Aun así, hay prestigiosos científicos que tienen ideas opuestas. Uno de los mejores ejemplos es el de Avi Loeb, astrofísico de la Universidad de Harvard, que no solo defiende la existencia de la vida extraterrestre, sino que la busca activamente en nuestro propio planeta, pensando incluso que una nave alienígena puede haber acabado en el fondo del Pacífico. “Durante décadas, la astrobiología ha sido un parque de recreo para todo tipo de ideas, unas locas y otras racionales”, afirma Dávila al ser preguntado por esta cuestión. “Creo que se ha abusado de la flexibilidad que proporciona esta disciplina para proponer todo tipo de cosas, muchas de ellas con solamente una pátina superficial de lógica científica”, añade.
Esa tolerancia “ha sido útil para sacarnos de nuestra limitación de entender la vida en función de la vida terrestre”, pero llevada al extremo no conduce a nada.

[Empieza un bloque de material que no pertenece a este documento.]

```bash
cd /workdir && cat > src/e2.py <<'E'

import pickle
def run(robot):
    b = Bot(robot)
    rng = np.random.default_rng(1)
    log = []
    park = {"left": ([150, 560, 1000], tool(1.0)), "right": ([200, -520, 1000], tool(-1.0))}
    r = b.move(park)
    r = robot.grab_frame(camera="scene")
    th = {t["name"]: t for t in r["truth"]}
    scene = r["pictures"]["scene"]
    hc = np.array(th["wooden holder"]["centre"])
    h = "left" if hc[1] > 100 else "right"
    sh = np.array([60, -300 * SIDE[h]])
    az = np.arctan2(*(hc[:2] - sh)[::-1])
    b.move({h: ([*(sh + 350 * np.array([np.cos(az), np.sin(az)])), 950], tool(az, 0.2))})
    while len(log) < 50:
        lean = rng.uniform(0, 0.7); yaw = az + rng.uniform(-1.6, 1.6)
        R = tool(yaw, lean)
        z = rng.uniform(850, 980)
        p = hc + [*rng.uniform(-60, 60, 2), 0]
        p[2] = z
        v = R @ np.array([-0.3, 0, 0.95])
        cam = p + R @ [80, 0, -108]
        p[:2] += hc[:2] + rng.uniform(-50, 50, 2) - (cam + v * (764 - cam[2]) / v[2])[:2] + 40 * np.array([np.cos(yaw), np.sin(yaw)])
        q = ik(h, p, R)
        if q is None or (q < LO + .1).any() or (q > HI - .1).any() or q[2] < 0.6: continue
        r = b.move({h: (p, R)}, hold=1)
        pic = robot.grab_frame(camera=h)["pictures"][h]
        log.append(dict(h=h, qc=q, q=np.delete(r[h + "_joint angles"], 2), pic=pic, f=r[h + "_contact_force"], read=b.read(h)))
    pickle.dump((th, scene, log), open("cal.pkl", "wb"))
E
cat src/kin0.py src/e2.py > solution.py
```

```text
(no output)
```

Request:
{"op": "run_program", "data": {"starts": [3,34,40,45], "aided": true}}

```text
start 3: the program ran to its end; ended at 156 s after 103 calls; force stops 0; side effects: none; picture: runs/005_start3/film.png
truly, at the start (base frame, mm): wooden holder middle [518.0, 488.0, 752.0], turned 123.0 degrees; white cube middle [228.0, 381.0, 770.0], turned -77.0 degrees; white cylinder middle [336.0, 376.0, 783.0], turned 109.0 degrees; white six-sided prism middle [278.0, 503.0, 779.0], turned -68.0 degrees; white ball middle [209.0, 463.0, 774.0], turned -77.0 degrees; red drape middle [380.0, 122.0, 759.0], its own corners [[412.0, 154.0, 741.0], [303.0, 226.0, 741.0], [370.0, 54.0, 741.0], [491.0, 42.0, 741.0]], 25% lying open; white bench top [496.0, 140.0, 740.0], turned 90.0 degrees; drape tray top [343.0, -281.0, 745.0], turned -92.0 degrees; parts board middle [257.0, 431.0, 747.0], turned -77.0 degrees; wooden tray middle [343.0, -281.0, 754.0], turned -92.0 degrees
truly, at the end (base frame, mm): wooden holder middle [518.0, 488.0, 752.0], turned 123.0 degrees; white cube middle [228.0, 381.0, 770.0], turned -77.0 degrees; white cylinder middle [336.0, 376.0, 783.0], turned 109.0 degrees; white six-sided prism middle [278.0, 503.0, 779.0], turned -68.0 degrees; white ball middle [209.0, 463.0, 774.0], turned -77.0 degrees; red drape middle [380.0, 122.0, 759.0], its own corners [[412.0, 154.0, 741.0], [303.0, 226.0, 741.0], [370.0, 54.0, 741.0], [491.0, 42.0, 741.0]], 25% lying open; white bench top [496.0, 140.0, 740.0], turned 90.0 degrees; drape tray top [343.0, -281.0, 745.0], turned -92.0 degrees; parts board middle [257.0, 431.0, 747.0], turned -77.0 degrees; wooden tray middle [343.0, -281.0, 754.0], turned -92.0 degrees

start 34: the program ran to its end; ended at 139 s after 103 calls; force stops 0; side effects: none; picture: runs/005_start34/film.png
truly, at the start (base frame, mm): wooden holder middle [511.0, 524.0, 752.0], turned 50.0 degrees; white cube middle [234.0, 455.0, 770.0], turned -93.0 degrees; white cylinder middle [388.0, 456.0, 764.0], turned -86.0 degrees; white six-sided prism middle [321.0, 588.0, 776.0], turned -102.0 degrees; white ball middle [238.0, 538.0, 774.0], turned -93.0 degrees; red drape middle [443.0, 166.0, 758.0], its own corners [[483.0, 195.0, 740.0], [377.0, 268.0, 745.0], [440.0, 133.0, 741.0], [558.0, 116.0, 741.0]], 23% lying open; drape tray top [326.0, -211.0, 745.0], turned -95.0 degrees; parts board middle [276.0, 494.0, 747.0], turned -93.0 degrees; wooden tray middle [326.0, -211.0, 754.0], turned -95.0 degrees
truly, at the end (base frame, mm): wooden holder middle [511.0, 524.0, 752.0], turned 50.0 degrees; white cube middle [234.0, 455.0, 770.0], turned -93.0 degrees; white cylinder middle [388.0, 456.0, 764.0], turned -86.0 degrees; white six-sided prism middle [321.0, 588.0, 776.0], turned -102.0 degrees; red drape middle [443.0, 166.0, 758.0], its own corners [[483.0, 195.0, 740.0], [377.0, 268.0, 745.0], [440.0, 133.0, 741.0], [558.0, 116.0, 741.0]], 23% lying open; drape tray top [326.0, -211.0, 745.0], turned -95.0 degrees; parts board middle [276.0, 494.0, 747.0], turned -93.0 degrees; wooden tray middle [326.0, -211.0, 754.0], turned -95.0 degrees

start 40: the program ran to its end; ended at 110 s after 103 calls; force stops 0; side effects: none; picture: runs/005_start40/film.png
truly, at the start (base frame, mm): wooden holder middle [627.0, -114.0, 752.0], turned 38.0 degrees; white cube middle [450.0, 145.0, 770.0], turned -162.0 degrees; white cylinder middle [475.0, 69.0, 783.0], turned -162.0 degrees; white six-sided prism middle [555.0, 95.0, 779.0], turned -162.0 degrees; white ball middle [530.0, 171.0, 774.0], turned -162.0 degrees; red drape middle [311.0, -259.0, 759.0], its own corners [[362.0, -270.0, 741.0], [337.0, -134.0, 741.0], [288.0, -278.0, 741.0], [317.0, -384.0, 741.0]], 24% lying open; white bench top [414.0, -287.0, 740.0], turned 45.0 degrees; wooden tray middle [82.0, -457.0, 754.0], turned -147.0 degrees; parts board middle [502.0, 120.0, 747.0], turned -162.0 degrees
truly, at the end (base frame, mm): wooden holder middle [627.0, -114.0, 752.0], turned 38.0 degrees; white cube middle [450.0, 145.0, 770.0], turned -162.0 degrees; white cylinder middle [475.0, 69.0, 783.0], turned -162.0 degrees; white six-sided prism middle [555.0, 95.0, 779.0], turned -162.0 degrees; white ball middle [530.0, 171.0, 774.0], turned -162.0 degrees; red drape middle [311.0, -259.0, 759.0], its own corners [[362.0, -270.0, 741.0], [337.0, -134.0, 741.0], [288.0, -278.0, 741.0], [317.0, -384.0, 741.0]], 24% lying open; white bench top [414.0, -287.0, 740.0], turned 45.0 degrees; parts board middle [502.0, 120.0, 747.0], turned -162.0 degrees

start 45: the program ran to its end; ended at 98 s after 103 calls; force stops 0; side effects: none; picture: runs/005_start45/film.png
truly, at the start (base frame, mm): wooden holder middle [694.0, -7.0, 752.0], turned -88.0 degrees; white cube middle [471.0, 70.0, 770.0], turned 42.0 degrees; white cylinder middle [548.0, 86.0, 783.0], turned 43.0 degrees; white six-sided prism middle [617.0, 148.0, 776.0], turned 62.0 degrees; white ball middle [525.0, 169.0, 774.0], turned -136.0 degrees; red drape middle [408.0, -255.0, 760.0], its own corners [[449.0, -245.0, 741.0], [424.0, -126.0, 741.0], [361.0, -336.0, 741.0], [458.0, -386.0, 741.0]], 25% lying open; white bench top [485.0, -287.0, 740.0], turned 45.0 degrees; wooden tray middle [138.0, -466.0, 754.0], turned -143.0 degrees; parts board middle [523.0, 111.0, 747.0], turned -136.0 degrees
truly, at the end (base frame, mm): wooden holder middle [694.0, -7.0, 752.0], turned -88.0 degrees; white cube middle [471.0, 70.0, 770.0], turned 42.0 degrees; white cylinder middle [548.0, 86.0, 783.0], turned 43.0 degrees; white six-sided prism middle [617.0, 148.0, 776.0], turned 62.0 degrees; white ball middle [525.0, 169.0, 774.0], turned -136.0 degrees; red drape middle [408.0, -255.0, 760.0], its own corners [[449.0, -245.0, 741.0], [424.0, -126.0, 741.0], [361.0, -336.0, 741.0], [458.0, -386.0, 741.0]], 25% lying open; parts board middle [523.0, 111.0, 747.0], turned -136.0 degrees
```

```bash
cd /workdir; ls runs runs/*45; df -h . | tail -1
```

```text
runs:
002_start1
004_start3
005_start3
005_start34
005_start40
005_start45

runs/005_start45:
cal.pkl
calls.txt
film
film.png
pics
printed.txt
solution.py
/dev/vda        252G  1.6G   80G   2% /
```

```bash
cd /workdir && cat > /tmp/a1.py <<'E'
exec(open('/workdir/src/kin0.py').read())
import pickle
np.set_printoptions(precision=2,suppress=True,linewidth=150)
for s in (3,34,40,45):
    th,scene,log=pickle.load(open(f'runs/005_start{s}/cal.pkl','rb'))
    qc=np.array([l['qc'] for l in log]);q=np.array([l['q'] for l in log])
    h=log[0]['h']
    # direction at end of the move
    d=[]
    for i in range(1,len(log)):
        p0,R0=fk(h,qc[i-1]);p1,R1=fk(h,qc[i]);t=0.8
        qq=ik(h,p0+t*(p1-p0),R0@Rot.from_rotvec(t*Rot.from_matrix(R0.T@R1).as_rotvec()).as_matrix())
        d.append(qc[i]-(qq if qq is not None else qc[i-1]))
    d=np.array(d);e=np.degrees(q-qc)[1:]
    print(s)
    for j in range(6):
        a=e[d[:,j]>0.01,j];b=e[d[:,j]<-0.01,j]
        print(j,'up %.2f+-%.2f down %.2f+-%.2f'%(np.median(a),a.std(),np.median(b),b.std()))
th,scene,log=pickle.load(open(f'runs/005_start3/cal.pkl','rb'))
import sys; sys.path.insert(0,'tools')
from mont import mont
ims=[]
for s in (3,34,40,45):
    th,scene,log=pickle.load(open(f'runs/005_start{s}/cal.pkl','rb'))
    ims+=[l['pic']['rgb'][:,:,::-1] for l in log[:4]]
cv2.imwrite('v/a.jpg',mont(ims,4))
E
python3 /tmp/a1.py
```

Para entenderlo mejor, pone un ejemplo más básico: “Hay gente que ha propuesto que puede existir vida en los lagos de metano de Titán, basándose únicamente en el hecho de que ese metano es líquido. Si fuera tan fácil, podría haber vida hasta en el núcleo de Júpiter”, argumenta. “¿Vida extraterrestre en la Tierra? Dame los datos, dime qué buscamos exactamente, por qué llegaría aquí o cuáles son las probabilidades. No puedes proponer una cosa que suena interesante, pero no cuenta con una estructura lógica por debajo, porque no es una forma eficiente de hacer ciencia”, afirma.
Alfonso Dávila (Manresa, Barcelona, 1978) trabaja desde 2006 en el Centro de Investigación Ames de la NASA, ubicado en California. Desde hace cinco años, lo hace como empleado de la agencia espacial. Antes, pasó por el SETI Institute, entidad que se dedica a estudiar cualquier signo biológico en el universo, incluyendo la inteligencia extraterrestre. Cuando este astrobiólogo llegó a EEUU, el interés por buscar vida fuera de la Tierra era mínimo, pero en los últimos años el cambio ha sido radical: desde el punto de vista científico, parece verosímil encontrar formas de vida básica, como microorganismos, sin salir del Sistema Solar; desde el punto de vista político, hasta el Congreso de EEUU se toma en serio los ovnis, al celebrar una audiencia invitando a militares para dar su testimonio.